Et les autres étaient jaloux de cette audace, et ils le montraient par quelque ricanement provocateur, ou bien encore ils avaient peur de ce continent inconnu comme ils avaient peur de leurs chers élèves noirs ou arabes, trop sombres pour être clairs. Et elle travaillait sur un noir, c'est tout dire. Un quelconque indien encore, passe. Ils ont tant souffert, mais c'est quand même mieux qu'ils soient peu. Mais un noir, un noir bien noir, tout ce qu'il y a de plus noir.
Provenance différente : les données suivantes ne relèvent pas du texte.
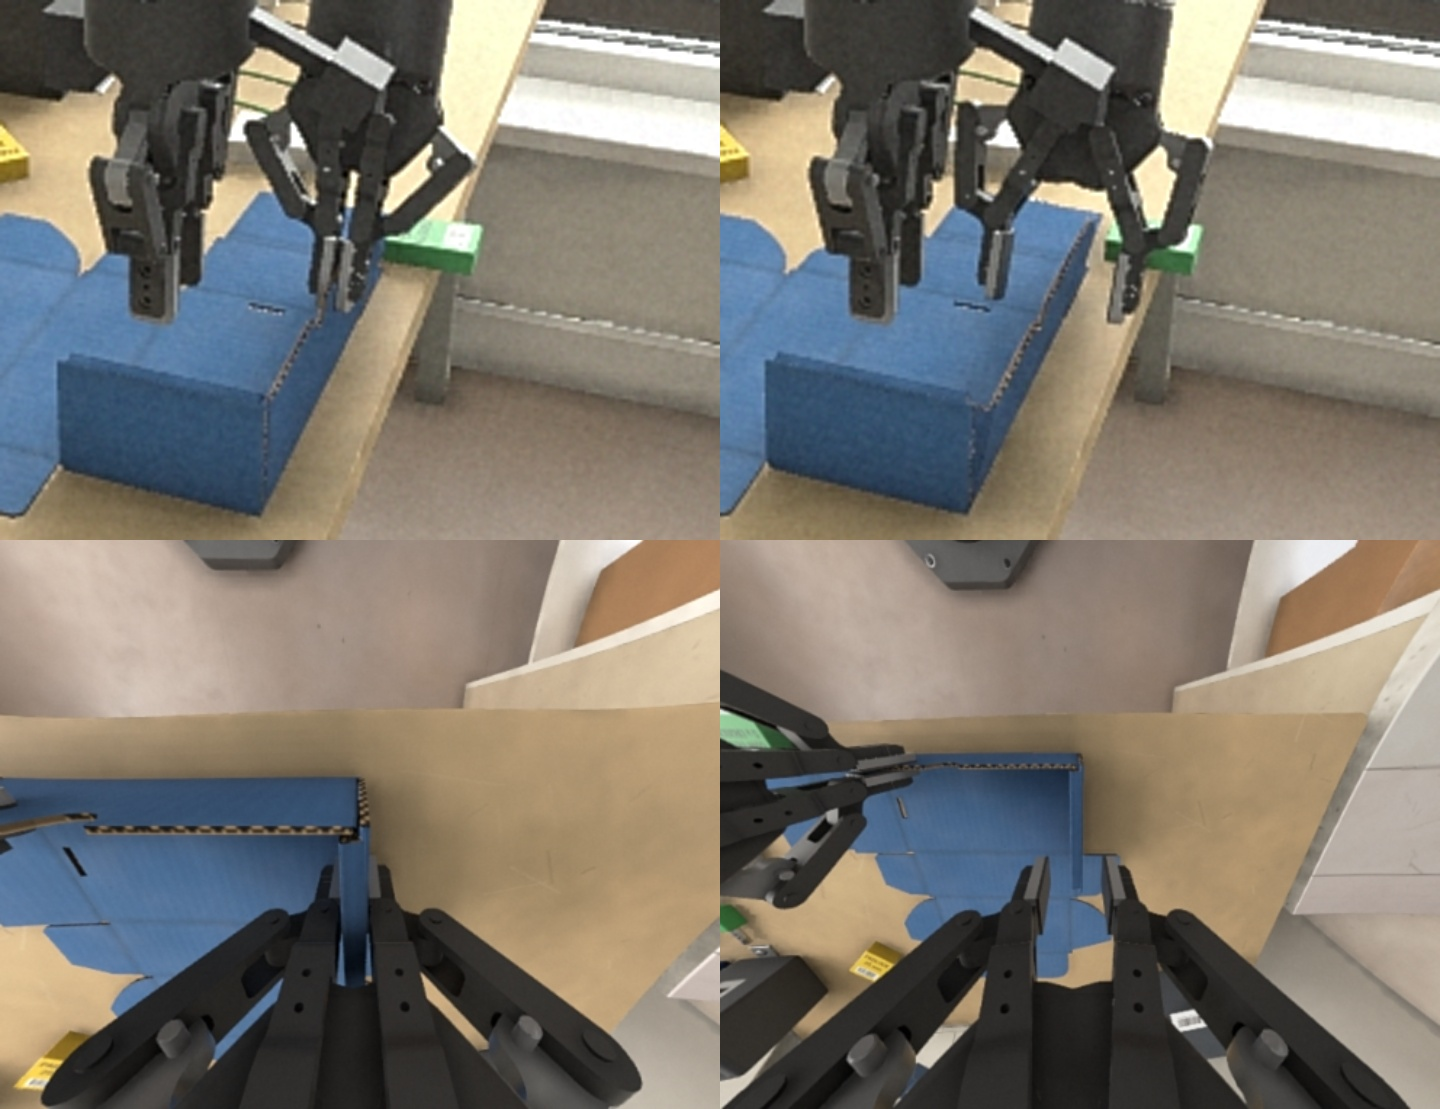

S'ils avaient su l'anglais ils auraient fait un mauvais jeu de mot sur les goûts « kinky » de cette fille avaleuse de vie, « kinky » comme crépu et noir, ou « kinky » comme marginal et pervers. « A kinky black girl with kinky tastes for kinky sex. » Une fille noire crêpue avec des goûts bizarres pour la sexualité extrême, lui dirait une machine à traduire sans âme.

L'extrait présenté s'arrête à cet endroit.